Asutosh Mookerjee, J.
1. This appeal is directed against an order, whereby the Subordinate Judge has in substance dismissed an application for attachment before judgment. The respondents have taken a preliminary, objection to the competency of the appeal.
2. The appellants contend that the order must be deemed to have been made under Rule 6 of Order XXXVIII of the Code of Civil Procedure, and is, consequently, open to appeal under Rule 1, Clause (q), of Order XLIII of the Code. The respondents, on the other hand, urge that the order could not possibly have been made under Rule 6, that it was probably made under Rule 5, and that, treated as an order under Rule 5, it is not liable to be challenged fay way of appeal.
3. To explain the relative situations of the parties, it is necessary to recapitulate briefly the course of events in the Court below. The suit was instituted on the 24th March 1915. On the 3rd May 1915, the plaintiffs made an application for attachment before judgment under Rule 5 of Order XXXVIII of the Code. Thereupon, the Court directed the issue of notice upon the defendants to show cause why an attachment should not issue before judgment, and at the same time directed the defendants not to part with the properties in any way. It is plain that this was not in strict accordance with the provisions of the Code, which were overlooked by the Court and the legal advisers of the parties. The order to be made in such circumstances will be found in Form No. 5 of Appendix F to the Code of Civil Procedure. That form plainly indicates that in a proceeding under Rule 5, where the Court is satisfied by affidavit or otherwise that the defendant, with intent to obstruct or delay the execution of any decree that may be passed against him, is about to dispose of the whole or any part of his property or is about to remove the whole or any part of his property from the local limits of the jurisdiction of the Court, the Court may direct one of two things to be done, namely, either (a) to furnish security, in such sum as may be specified in the order, to produce and place at the disposal of the Court, when required, the said property or the value of the same or such portion thereof as may be sufficient to satisfy the decree, or (b) to appear and show cause why he should not furnish security. The Court may also in the order direct a conditional attachment of the whole or any portion of the property required to be attached.
4. In the case now before us, the Court did not make an ex parte order upon the defendants to furnish security; nor did the Court direct them to appear and show cause why they should not furnish security. It is also plain that the Court did not direct the conditional attachment of the whole or any portion of the property required to be attached. We have, no doubt, been pressed by the appellants to take the view that the direction upon the defendants not to part with the properties in any way was in essence an order of conditional attachment within the meaning of Clause (3) of Rule 5; but we are not prepared to accept this contention as well founded. If the defendants had disobeyed the direction of the Court, they might possibly have rendered themselves liable to punishment for contempt of Court; but a transferee from them would not have been affected as he would have been, if there had been a conditional attachment of the property.
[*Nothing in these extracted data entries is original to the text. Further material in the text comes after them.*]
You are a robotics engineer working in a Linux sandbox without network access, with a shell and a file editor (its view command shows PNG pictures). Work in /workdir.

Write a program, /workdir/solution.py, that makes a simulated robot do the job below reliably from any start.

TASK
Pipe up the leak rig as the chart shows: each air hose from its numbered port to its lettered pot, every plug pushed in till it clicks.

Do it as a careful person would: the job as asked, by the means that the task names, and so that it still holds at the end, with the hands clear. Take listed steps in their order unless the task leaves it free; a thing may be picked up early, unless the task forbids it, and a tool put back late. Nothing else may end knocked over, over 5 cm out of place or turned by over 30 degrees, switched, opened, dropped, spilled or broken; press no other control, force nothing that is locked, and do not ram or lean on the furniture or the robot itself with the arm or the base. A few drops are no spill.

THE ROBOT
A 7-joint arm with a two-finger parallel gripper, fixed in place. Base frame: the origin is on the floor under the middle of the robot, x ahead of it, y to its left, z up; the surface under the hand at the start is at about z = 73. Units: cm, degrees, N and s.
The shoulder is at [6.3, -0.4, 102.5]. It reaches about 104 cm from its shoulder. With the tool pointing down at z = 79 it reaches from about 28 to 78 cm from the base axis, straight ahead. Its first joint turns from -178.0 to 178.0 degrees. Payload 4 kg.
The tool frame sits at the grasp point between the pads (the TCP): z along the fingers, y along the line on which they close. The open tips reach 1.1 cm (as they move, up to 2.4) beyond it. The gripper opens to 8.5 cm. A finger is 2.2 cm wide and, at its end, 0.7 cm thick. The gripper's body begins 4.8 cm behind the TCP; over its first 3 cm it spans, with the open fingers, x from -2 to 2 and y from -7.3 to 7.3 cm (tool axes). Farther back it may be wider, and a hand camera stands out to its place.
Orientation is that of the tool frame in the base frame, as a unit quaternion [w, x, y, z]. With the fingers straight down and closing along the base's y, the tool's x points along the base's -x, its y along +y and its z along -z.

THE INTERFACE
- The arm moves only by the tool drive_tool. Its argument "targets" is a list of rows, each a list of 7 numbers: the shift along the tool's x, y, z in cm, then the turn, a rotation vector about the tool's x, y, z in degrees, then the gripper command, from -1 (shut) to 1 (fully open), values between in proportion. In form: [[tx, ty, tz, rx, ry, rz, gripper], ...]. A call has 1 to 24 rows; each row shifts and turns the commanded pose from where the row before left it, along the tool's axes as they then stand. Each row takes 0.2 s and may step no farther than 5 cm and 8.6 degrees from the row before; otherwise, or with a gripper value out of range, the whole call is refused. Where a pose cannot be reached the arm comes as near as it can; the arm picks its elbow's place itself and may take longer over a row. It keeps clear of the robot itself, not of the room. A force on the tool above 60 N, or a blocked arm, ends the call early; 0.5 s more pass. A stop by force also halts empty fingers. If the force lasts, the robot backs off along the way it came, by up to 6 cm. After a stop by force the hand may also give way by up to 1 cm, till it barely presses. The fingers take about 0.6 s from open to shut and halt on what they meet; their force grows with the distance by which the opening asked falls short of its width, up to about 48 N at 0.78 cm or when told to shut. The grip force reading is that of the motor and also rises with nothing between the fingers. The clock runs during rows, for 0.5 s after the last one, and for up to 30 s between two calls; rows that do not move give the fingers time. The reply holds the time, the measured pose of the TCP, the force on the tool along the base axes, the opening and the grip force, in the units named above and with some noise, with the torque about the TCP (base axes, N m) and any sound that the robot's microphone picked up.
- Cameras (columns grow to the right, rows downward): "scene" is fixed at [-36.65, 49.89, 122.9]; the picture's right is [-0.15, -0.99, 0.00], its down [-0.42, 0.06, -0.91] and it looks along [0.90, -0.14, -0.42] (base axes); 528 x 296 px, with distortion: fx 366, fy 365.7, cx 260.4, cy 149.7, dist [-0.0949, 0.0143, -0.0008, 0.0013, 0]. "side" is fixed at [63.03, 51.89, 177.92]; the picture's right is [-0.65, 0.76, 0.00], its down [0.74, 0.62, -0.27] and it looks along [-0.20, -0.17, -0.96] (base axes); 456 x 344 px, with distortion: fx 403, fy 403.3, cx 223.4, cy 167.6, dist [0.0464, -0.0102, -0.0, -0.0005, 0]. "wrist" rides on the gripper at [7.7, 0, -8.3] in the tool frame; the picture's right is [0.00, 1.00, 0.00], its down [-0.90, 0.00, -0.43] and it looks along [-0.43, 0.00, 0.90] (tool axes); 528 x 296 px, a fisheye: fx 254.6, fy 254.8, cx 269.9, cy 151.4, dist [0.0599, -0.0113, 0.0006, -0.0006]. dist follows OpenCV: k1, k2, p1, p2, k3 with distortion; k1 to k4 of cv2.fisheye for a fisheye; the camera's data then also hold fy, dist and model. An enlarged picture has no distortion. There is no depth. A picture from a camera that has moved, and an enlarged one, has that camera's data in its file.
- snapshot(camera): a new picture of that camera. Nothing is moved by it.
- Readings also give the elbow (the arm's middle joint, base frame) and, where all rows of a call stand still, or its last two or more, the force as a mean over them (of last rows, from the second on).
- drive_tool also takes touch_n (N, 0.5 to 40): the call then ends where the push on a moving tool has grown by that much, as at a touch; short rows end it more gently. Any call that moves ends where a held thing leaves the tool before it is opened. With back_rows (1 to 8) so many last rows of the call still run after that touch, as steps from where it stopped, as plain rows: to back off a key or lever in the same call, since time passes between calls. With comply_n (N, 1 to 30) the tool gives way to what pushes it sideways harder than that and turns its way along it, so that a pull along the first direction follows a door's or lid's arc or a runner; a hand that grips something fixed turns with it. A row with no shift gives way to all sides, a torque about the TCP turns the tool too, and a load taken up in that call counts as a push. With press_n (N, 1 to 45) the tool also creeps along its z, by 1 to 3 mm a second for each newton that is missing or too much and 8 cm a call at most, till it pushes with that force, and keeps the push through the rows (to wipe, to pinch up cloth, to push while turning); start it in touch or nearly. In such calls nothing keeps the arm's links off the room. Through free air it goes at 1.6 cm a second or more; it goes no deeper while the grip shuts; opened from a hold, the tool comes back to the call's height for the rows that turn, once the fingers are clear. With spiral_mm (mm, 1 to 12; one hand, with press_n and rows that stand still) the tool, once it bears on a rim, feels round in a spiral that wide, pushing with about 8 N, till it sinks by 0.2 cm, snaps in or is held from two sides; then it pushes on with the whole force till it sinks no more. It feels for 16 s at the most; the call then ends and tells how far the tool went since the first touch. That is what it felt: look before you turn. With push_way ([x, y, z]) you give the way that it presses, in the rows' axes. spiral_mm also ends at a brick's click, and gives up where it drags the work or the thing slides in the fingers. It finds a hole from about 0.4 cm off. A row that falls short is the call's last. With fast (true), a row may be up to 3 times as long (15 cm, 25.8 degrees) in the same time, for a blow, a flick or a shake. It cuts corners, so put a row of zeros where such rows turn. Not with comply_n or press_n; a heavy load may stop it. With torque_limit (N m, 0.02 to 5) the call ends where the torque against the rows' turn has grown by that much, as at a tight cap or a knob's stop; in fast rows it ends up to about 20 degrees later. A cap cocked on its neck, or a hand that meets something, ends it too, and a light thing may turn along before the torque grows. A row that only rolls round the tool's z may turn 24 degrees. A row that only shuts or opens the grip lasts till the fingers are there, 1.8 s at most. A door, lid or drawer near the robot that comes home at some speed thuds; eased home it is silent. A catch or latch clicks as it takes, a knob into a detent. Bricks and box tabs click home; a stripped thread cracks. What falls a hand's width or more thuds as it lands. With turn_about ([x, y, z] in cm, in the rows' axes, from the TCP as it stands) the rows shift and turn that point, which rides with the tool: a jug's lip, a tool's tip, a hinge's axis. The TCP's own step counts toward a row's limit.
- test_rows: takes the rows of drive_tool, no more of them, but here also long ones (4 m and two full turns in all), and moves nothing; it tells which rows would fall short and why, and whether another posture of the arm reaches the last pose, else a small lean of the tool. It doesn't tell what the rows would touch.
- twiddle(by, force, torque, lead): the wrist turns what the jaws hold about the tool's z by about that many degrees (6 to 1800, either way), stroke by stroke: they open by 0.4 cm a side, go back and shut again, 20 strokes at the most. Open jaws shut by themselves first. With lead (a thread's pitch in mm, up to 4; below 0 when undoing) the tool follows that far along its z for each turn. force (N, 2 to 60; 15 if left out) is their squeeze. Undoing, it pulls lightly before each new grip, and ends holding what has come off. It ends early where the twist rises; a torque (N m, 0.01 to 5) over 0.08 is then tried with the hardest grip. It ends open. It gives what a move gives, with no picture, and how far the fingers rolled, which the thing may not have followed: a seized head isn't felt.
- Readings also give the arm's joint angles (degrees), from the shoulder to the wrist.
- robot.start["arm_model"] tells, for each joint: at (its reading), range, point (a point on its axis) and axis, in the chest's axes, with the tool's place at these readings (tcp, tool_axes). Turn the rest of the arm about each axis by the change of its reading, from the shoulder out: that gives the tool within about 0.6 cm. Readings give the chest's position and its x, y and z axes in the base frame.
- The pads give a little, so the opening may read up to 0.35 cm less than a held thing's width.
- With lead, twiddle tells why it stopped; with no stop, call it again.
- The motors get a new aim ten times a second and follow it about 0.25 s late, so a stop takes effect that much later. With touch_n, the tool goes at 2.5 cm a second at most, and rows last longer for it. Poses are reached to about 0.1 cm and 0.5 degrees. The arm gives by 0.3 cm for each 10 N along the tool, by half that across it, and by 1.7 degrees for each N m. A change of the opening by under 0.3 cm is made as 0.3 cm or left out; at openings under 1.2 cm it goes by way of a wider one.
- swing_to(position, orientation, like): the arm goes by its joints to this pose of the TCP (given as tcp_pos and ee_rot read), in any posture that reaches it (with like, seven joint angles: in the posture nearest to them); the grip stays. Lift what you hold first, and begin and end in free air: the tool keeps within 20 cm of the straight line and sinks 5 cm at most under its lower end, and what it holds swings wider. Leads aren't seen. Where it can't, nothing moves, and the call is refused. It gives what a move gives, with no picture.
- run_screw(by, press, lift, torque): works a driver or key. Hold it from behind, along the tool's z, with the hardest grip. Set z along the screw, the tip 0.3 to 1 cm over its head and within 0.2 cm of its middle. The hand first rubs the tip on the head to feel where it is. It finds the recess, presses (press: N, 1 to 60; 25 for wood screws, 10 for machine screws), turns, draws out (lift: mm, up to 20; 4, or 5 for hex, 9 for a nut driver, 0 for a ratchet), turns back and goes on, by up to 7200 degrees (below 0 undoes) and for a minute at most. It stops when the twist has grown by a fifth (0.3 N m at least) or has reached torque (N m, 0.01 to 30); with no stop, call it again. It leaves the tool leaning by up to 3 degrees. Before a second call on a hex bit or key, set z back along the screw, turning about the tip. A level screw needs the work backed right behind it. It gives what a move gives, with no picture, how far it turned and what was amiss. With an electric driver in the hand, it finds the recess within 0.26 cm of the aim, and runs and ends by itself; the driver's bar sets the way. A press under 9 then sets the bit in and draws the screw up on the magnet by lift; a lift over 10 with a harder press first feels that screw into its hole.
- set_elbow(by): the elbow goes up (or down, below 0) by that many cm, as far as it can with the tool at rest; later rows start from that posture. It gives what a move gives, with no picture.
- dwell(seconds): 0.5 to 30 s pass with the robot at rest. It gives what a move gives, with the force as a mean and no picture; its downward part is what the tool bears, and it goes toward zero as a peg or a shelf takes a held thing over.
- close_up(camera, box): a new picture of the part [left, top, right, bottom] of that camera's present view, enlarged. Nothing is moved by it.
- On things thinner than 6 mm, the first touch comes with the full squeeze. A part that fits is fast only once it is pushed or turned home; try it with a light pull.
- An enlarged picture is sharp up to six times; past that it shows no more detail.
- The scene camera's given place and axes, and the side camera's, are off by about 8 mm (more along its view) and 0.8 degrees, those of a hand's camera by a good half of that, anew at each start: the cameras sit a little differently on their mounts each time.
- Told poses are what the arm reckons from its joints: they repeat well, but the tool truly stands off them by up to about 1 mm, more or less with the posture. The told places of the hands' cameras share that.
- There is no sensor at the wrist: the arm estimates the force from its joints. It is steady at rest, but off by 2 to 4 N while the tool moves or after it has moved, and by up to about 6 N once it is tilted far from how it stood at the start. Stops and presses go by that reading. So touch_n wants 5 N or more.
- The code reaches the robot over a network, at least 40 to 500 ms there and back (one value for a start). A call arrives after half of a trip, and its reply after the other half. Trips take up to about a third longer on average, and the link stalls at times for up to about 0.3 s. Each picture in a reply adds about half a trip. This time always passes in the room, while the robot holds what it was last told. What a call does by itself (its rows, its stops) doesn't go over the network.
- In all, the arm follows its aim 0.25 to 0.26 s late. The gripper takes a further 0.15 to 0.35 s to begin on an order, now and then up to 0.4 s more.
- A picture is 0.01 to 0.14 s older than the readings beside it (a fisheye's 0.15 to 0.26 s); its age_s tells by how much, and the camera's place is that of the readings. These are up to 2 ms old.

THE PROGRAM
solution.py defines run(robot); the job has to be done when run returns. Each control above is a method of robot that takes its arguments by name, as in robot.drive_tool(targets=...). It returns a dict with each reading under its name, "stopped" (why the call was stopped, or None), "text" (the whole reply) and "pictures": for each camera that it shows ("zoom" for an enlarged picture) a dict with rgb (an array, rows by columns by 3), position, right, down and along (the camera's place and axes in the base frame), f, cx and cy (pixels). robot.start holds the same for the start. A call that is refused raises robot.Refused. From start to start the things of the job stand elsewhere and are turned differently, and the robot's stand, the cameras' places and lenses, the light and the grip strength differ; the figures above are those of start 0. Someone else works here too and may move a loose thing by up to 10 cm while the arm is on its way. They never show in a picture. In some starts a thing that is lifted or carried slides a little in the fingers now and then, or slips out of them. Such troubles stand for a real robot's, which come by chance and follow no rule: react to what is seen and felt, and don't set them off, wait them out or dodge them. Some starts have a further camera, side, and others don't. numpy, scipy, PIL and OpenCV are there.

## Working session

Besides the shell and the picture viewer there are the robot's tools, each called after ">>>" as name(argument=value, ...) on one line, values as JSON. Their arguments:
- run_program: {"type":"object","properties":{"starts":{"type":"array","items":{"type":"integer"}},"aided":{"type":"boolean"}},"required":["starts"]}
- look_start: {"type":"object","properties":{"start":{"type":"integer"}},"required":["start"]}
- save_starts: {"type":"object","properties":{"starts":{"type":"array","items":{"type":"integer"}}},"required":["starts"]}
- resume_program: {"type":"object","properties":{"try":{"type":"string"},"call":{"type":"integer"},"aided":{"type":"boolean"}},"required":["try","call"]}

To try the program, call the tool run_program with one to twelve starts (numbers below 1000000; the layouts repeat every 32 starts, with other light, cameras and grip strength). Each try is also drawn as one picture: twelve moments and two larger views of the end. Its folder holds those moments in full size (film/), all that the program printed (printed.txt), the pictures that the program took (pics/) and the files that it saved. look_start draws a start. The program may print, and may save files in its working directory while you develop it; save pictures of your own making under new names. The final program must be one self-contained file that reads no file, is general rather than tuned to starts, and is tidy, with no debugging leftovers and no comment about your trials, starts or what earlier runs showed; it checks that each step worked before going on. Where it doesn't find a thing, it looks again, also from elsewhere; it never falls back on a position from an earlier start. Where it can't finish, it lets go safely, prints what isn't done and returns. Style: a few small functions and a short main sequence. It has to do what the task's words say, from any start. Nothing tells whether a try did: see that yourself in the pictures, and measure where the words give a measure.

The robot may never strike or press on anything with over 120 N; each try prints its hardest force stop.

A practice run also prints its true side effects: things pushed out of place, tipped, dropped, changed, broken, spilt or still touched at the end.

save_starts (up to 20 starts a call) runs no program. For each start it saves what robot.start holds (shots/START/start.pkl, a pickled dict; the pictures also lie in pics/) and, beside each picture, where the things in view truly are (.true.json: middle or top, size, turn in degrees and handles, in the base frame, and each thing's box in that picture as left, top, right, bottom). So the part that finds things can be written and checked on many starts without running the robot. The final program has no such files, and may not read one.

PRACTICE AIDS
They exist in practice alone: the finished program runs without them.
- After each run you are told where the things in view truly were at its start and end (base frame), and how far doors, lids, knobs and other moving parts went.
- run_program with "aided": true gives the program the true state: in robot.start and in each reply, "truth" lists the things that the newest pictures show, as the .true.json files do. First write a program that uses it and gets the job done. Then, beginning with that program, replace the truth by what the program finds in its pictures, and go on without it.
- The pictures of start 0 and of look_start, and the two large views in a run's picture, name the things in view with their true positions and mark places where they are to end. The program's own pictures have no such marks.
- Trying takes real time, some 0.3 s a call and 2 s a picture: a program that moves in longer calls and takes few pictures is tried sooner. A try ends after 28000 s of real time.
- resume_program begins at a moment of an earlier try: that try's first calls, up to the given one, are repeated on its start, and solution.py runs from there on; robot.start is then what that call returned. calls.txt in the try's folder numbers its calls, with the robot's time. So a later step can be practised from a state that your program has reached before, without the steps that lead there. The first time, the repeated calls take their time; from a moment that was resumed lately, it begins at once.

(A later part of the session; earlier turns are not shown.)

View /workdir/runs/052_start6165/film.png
We must take it, therefore, that the order as framed was not in accordance with Rule 5.
5. The defendants, however, did appear and show cause on the 29th May 1915. On the 21st June 1915, both parties were heard and the affidavits filed by theft were considered. The Court thereupon expressed the opinion that sufficient cause had not been made out for attachment, and dismissed the application of the plaintiffs. To enable the appellants to support this appeal, it is necessary for them to establish that this is an order under Rule 6 of Order XXXVIII, Civil Procedure Code. Now, the first Clause of Rule 6 provides that 'Where the defendant fails to show cause why he should not furnish security or fails to furnish the security required within the time fixed by the Court, the Court may order that the property specified, or such portion thereof as appears sufficient to satisfy any decree which may be passed in the suit, be attached.' The order contemplated by this clause of Rule 6 is clearly an order of attachment. No such order admittedly has been made in this case. Clause (2) of Rule 6 provides that where the defendant shows such cause' [that is, shows cause, if called upon to do so, under Clause () of Rule 5] or furnishes the required security, and the property specified or any portion of it has been attached, the Court shall order the attachment to be withdrawn or make such other order as it thinks fit.' It is plain that the attachment which the Court is thus directed to withdraw, is a conditional attachment made in terms of Clause 3 of Rule 5. No such order of withdrawal was made in this case and none, indeed, could have been made, as no attachment had been ordered. The position, in substance, is that an application for attachment before judgment has been made under Rule 5; the Court has heard the defendants and has dismissed the application. The parties never reached the stage contemplated by Rule 6; consequently no appeal lies under Order XLIII, Rule 1, Clause (q), Civil Procedure Code.
6. This appeal is, therefore, dismissed with costs; the hearing fee is assessed at three gold mohurs.